Gregory VIII. (Cardinal Albert) was elected in October, 1187, upon the decease of Urban III. He was learned and eloquent, and of pure and austere life; but he held the holy see only two months. During this time he did what he could to reanimate, by his circular letters, the old crusading fervour of the christian nations. Proceeding in December to Pisa, for the purpose of attempting to reconcile the ancient feud between that city and Genoa, he was seized with fever, and died on the 16th of the same month.—T. A.

Gregory IX. (Cardinal Ugolino) succeeded Honorius III. in March, 1227. He was of the family of the counts of Anagni, and a nephew of Innocent III. His pontificate was one long deadly grapple between right and force—between the spiritual and the temporal—between the church and the empire. The ambition of Frederic II. was to possess himself of the whole of Italy; the struggle between him and Gregory became at last one of life and death. Having designedly rendered abortive the preparations made in the late pontificate for a fresh crusade, Frederic, after an admonition, was in 1228 excommunicated. For a time the difference was patched up; in 1230 the excommunication was withdrawn, and Frederic visited the pope at Anagni. But after his victory over the Lombard cities at Cortenuova in 1237, Frederic seized on several of the papal provinces, while his son Henry, in south Italy, sequestered to his own use the revenues of several bishoprics. Upon this the pope excommunicated Frederic in 1239. Frederic invaded the papal states the following year. In due course he prepared to besiege Rome, but the pope, nearly a hundred years old, and heartbroken by so many calamities, died on the 12th August, 1241.—T. A.

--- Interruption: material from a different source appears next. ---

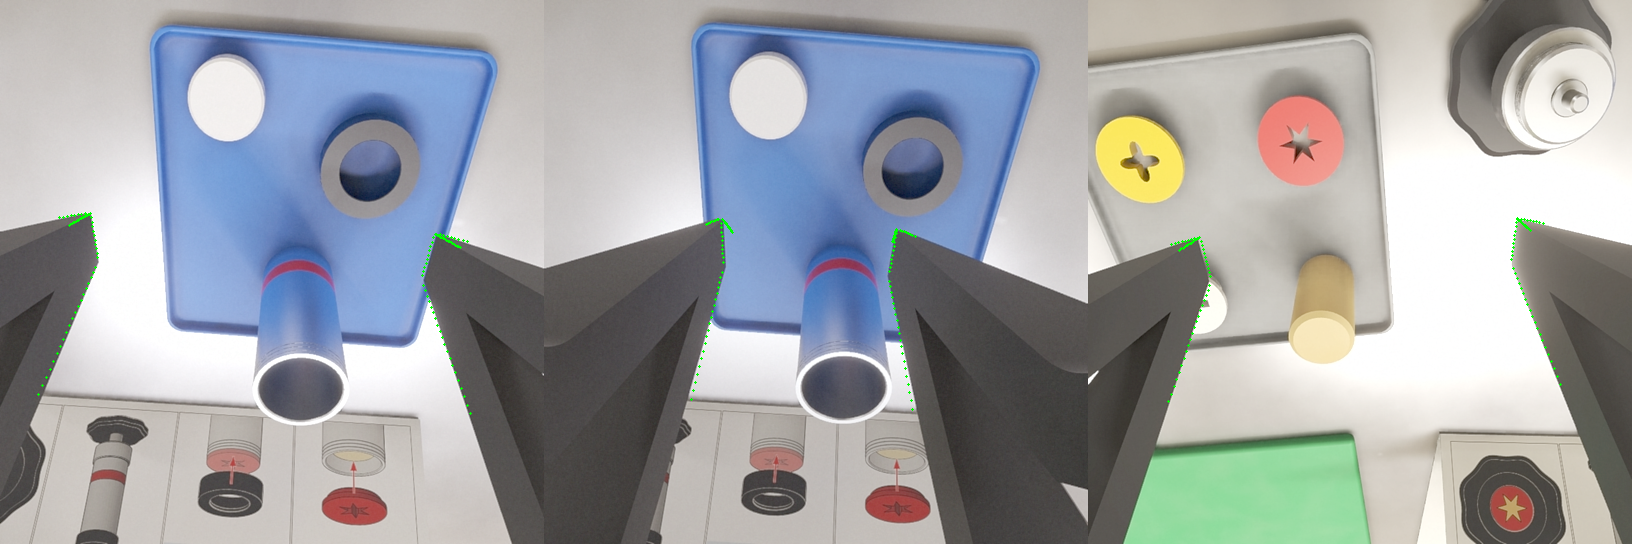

Gregory X. (Tebaldo Visconti), archdeacon of Liege, was elected by the cardinals at Viterbo in the year 1271. The object nearest to his heart was the relief of the Holy Land. He willingly confirmed, in 1273, the happy choice of Rudolf of Hapsburg as emperor of Germany. Proceeding to Lyons in 1274, he presided at the sessions of the council, at which the Eastern church was temporarily restored to unity. While at Lyons the pope promulgated the constitution of the famous conclave to regulate the election of future popes. In 1275 the pope met Rudolf at Lausanne, and after a satisfactory interview, set out on his return to Rome; but he was taken ill on the way at Arezzo, and died there in 1276.—T. A.

Gregory XI. (Cardinal Peter Roger), born in 1336, one of the Avignon popes, succeeded Urban V. in 1370. He was a nephew of Clement VI., but of a far higher character.